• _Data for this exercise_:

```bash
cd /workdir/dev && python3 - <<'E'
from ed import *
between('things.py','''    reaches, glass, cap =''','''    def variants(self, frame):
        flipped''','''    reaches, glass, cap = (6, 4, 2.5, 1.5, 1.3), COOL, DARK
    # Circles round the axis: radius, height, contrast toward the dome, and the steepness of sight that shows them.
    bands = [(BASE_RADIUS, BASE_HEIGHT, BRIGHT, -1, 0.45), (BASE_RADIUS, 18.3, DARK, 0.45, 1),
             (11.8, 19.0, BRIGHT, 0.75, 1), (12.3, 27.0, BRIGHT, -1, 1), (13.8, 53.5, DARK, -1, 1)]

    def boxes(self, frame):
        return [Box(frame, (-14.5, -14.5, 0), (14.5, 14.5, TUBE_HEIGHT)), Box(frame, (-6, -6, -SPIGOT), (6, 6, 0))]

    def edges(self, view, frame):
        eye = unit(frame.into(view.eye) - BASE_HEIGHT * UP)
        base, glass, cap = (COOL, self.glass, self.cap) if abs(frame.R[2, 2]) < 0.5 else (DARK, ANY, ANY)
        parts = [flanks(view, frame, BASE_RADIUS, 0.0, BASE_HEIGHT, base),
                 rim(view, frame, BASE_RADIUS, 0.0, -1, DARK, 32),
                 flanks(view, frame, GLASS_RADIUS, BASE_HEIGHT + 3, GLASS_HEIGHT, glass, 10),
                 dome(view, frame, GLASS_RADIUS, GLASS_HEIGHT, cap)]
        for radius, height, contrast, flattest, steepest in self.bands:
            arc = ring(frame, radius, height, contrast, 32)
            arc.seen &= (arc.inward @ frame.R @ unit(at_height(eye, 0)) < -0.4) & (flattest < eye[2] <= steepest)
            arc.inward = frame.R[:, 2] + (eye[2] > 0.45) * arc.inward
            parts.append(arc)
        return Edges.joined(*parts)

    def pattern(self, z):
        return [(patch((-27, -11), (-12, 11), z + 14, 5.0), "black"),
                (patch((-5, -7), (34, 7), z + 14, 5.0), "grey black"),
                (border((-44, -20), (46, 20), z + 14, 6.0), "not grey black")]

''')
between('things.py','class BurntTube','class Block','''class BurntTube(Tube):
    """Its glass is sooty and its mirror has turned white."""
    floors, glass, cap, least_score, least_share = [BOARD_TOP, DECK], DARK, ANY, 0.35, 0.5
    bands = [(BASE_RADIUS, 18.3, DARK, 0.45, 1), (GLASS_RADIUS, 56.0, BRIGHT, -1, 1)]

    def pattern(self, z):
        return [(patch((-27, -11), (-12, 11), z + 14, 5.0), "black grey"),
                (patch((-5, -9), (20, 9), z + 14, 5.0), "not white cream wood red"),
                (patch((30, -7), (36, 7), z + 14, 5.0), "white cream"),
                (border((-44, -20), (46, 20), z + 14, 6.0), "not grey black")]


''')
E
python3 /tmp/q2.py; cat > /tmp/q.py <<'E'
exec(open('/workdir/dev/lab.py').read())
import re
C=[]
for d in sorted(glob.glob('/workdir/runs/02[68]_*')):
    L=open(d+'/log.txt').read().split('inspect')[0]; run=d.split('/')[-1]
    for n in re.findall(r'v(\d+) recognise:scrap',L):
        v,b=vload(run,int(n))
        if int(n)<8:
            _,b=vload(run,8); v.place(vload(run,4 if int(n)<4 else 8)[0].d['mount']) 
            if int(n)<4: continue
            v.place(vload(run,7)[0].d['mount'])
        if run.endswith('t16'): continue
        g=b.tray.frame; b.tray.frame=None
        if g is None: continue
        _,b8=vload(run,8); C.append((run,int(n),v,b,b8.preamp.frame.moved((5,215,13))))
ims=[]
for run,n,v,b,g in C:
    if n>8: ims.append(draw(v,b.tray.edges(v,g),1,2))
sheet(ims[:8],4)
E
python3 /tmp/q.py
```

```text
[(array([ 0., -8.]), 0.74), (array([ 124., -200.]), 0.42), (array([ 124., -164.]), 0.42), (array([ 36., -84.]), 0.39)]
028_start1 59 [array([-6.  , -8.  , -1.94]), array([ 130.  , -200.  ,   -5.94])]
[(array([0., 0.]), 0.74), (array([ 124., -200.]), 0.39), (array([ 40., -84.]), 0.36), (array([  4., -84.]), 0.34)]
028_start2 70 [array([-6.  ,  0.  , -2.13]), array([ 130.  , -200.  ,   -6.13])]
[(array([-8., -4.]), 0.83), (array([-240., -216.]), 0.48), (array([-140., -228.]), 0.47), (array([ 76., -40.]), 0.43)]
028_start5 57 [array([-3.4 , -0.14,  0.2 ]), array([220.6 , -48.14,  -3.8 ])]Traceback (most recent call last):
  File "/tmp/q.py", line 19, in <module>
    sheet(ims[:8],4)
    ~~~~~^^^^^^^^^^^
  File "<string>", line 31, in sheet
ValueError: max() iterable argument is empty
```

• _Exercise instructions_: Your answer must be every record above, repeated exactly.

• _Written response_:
```bash
cd /workdir/dev && python3 - <<'E'
from ed import *
between('things.py','''    reaches, glass, cap =''','''    def variants(self, frame):
        flipped''','''    reaches, glass, cap = (6, 4, 2.5, 1.5, 1.3), COOL, DARK
    # Circles round the axis: radius, height, contrast toward the dome, and the steepness of sight that shows them.
    bands = [(BASE_RADIUS, BASE_HEIGHT, BRIGHT, -1, 0.45), (BASE_RADIUS, 18.3, DARK, 0.45, 1),
             (11.8, 19.0, BRIGHT, 0.75, 1), (12.3, 27.0, BRIGHT, -1, 1), (13.8, 53.5, DARK, -1, 1)]

    def boxes(self, frame):
        return [Box(frame, (-14.5, -14.5, 0), (14.5, 14.5, TUBE_HEIGHT)), Box(frame, (-6, -6, -SPIGOT), (6, 6, 0))]

    def edges(self, view, frame):
        eye = unit(frame.into(view.eye) - BASE_HEIGHT * UP)
        base, glass, cap = (COOL, self.glass, self.cap) if abs(frame.R[2, 2]) < 0.5 else (DARK, ANY, ANY)
        parts = [flanks(view, frame, BASE_RADIUS, 0.0, BASE_HEIGHT, base),
                 rim(view, frame, BASE_RADIUS, 0.0, -1, DARK, 32),
                 flanks(view, frame, GLASS_RADIUS, BASE_HEIGHT + 3, GLASS_HEIGHT, glass, 10),
                 dome(view, frame, GLASS_RADIUS, GLASS_HEIGHT, cap)]
        for radius, height, contrast, flattest, steepest in self.bands:
            arc = ring(frame, radius, height, contrast, 32)
            arc.seen &= (arc.inward @ frame.R @ unit(at_height(eye, 0)) < -0.4) & (flattest < eye[2] <= steepest)
            arc.inward = frame.R[:, 2] + (eye[2] > 0.45) * arc.inward
            parts.append(arc)
        return Edges.joined(*parts)

    def pattern(self, z):
        return [(patch((-27, -11), (-12, 11), z + 14, 5.0), "black"),
                (patch((-5, -7), (34, 7), z + 14, 5.0), "grey black"),
                (border((-44, -20), (46, 20), z + 14, 6.0), "not grey black")]

''')
between('things.py','class BurntTube','class Block','''class BurntTube(Tube):
    """Its glass is sooty and its mirror has turned white."""
    floors, glass, cap, least_score, least_share = [BOARD_TOP, DECK], DARK, ANY, 0.35, 0.5
    bands = [(BASE_RADIUS, 18.3, DARK, 0.45, 1), (GLASS_RADIUS, 56.0, BRIGHT, -1, 1)]

    def pattern(self, z):
        return [(patch((-27, -11), (-12, 11), z + 14, 5.0), "black grey"),
                (patch((-5, -9), (20, 9), z + 14, 5.0), "not white cream wood red"),
                (patch((30, -7), (36, 7), z + 14, 5.0), "white cream"),
                (border((-44, -20), (46, 20), z + 14, 6.0), "not grey black")]


''')
E
python3 /tmp/q2.py; cat > /tmp/q.py <<'E'
exec(open('/workdir/dev/lab.py').read())
import re
C=[]
for d in sorted(glob.glob('/workdir/runs/02[68]_*')):
    L=open(d+'/log.txt').read().split('inspect')[0]; run=d.split('/')[-1]
    for n in re.findall(r'v(\d+) recognise:scrap',L):
        v,b=vload(run,int(n))
        if int(n)<8:
            _,b=vload(run,8); v.place(vload(run,4 if int(n)<4 else 8)[0].d['mount']) 
            if int(n)<4: continue
            v.place(vload(run,7)[0].d['mount'])
        if run.endswith('t16'): continue
        g=b.tray.frame; b.tray.frame=None
        if g is None: continue
        _,b8=vload(run,8); C.append((run,int(n),v,b,b8.preamp.frame.moved((5,215,13))))
ims=[]
for run,n,v,b,g in C:
    if n>8: ims.append(draw(v,b.tray.edges(v,g),1,2))
sheet(ims[:8],4)
E
python3 /tmp/q.py
```

```text
[(array([ 0., -8.]), 0.74), (array([ 124., -200.]), 0.42), (array([ 124., -164.]), 0.42), (array([ 36., -84.]), 0.39)]
028_start1 59 [array([-6.  , -8.  , -1.94]), array([ 130.  , -200.  ,   -5.94])]
[(array([0., 0.]), 0.74), (array([ 124., -200.]), 0.39), (array([ 40., -84.]), 0.36), (array([  4., -84.]), 0.34)]
028_start2 70 [array([-6.  ,  0.  , -2.13]), array([ 130.  , -200.  ,   -6.13])]
[(array([-8., -4.]), 0.83), (array([-240., -216.]), 0.48), (array([-140., -228.]), 0.47), (array([ 76., -40.]), 0.43)]
028_start5 57 [array([-3.4 , -0.14,  0.2 ]), array([220.6 , -48.14,  -3.8 ])]Traceback (most recent call last):
  File "/tmp/q.py", line 19, in <module>
    sheet(ims[:8],4)
    ~~~~~^^^^^^^^^^^
  File "<string>", line 31, in sheet
ValueError: max() iterable argument is empty
```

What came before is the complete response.